Estate planning must be done in advance and with forethought. Otherwise, your family could go through legal difficulty during an already tough time. Usually, an estate would need to go through the probate process before the assets can be distributed to the beneficiaries. There is a reason why many families will do what they can to avoid the probate process. There are many steps that must happen during probate before the estate can be closed. After authenticating the will, creditors must be notified oh, so they can file their claims. They have months to submit their claims to the estate.
In addition, the probate process can also add time when there are disputes among family members. Interested parties may contest the will, challenging its validity. Then, there may be many months, or even years, added to the probate process.
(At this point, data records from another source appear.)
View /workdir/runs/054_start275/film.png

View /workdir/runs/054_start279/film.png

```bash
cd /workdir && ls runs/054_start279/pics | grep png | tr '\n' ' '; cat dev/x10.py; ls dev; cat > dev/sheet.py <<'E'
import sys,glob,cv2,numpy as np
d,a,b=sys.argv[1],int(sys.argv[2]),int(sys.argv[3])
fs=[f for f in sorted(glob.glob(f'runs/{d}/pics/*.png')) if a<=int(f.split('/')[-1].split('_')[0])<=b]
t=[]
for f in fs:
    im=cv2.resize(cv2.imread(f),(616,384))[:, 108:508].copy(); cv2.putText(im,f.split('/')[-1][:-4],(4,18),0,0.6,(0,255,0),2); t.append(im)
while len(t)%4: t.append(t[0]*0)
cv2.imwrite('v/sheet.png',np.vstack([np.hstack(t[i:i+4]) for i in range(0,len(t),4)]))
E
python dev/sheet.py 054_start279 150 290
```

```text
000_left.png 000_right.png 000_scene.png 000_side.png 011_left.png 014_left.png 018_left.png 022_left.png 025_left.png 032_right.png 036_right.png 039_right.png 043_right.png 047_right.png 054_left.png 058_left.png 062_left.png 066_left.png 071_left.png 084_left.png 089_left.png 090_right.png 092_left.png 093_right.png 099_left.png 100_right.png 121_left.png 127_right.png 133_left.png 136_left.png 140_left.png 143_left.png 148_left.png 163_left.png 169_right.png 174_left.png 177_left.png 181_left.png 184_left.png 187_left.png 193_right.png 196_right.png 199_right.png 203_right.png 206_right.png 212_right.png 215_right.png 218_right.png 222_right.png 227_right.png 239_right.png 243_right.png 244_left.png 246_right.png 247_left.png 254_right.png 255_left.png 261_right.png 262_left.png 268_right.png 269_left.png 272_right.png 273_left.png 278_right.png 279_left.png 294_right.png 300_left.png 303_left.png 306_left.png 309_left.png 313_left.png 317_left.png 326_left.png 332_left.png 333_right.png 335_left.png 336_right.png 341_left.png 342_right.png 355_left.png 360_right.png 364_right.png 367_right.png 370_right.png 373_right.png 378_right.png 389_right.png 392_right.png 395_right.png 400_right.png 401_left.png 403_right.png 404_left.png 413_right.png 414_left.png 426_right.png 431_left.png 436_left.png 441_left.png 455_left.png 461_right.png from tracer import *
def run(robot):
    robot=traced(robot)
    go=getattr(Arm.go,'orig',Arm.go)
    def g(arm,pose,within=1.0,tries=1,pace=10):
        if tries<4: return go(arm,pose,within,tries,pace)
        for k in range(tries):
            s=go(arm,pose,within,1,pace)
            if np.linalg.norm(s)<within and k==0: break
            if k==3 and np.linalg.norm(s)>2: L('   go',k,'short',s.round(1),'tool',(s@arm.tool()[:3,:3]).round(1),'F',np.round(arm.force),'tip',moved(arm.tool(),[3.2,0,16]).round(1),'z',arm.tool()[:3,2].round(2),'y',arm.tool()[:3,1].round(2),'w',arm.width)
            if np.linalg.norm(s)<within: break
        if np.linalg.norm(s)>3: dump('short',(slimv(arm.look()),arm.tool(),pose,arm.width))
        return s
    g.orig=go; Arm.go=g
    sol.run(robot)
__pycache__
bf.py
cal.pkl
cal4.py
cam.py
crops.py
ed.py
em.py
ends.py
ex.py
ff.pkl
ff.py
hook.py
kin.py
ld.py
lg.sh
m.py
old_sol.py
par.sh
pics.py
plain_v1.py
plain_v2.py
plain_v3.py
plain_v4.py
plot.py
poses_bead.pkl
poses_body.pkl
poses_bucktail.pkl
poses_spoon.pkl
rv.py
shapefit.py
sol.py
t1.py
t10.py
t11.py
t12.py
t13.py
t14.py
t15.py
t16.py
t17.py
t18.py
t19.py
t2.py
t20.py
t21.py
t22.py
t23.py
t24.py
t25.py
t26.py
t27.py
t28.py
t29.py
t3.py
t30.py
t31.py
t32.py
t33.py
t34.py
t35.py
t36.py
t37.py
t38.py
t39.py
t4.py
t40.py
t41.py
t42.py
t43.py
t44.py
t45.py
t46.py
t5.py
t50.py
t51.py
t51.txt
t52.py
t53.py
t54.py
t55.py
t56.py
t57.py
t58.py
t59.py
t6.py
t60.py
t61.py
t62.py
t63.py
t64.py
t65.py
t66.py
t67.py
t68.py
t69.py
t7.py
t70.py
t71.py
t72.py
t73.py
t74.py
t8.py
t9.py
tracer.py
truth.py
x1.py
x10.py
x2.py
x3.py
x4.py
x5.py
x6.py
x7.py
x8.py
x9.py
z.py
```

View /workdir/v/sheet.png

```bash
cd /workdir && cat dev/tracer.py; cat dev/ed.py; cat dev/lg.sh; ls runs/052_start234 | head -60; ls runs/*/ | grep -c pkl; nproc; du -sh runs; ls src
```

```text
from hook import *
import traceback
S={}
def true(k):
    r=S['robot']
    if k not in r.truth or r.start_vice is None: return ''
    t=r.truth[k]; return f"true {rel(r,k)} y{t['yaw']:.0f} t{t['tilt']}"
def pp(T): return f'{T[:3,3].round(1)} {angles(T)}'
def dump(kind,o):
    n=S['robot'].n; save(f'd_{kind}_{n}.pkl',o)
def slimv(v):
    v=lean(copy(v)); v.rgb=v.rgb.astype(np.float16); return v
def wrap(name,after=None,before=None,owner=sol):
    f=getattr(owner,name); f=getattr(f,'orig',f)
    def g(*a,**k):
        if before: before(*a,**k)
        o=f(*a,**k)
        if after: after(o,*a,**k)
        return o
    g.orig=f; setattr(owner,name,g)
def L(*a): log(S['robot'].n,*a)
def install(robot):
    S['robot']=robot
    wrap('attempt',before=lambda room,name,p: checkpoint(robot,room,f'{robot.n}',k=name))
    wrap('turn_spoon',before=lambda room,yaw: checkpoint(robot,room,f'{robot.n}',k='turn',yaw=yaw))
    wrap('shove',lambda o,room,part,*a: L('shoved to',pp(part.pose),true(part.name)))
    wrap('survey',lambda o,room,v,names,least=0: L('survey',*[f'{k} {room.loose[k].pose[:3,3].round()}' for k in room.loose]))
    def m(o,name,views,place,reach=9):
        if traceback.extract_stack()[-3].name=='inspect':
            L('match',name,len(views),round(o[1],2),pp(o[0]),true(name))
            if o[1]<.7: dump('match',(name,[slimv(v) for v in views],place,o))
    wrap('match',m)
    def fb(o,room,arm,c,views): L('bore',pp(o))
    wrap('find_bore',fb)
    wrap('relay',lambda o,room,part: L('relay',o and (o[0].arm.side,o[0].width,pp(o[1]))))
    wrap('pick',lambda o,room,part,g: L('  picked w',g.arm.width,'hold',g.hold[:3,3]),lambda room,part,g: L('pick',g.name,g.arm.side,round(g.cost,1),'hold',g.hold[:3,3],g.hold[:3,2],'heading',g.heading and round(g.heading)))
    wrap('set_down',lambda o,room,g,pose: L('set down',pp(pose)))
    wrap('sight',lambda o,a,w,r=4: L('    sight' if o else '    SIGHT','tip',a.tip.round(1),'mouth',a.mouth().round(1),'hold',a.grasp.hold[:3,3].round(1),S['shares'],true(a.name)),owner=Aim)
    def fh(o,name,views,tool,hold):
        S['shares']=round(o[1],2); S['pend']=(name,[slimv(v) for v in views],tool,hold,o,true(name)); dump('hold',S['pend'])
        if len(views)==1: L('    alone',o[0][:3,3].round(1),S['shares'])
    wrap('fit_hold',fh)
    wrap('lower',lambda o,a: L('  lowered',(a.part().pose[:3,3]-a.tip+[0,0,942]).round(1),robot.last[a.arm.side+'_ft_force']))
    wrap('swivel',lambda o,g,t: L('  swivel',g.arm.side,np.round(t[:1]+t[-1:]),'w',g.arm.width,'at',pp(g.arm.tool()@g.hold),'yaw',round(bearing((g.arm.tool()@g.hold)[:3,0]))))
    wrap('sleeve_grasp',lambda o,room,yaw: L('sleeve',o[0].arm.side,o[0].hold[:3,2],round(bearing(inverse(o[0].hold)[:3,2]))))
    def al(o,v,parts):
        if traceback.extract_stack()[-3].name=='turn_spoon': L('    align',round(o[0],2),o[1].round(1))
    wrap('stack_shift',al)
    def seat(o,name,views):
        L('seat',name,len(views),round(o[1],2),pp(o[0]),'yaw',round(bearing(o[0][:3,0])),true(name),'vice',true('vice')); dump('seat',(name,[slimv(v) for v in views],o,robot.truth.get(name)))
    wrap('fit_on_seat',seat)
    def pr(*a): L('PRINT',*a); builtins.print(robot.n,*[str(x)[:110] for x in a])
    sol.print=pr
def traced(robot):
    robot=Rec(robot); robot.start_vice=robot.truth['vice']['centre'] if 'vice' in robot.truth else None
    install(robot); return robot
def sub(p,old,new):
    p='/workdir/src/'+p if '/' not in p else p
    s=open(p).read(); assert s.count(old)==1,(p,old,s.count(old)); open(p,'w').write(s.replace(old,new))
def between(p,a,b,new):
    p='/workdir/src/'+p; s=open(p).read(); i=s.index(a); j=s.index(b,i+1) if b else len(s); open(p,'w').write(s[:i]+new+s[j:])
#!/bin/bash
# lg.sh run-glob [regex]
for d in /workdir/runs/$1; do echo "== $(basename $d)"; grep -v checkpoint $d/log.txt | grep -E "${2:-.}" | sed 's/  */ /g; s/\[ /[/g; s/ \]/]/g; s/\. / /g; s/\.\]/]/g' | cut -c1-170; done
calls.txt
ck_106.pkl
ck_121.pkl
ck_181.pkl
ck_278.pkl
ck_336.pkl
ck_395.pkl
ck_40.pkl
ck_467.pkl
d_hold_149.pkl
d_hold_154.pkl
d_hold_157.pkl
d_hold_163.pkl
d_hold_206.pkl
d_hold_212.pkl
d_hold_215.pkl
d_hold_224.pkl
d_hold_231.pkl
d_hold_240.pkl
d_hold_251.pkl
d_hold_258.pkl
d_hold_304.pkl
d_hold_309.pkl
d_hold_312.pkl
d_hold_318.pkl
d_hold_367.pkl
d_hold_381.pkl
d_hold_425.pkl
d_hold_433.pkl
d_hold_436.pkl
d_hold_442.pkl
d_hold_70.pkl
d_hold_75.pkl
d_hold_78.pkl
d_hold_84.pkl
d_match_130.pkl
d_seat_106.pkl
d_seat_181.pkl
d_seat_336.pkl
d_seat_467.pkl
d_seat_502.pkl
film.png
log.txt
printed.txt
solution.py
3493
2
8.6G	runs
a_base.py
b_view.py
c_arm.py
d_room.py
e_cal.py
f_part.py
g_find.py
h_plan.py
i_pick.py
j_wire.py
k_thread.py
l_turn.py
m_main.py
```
Because probate can be very difficult and technical, many families decide that they want to avoid it altogether by any means possible. There are a number of options that can help keep an estate out of probate. An experienced estate planning attorney can help explain your options and select a plan that works for you and your family. Then, the lawyer would help you draft the documents and execute them, so the estate plan is in place when you need it.
One of the most common ways that families avoid probate is by establishing living trusts. These financial instruments are called living trusts because They are created while you are still alive.
A living trust requires the following:
- A grantor to set up and establish the trust
- A trustee to manage the assets of the trust
- A trust instrument that will create the trust and provide terms
- Assets that are used to fund the trust.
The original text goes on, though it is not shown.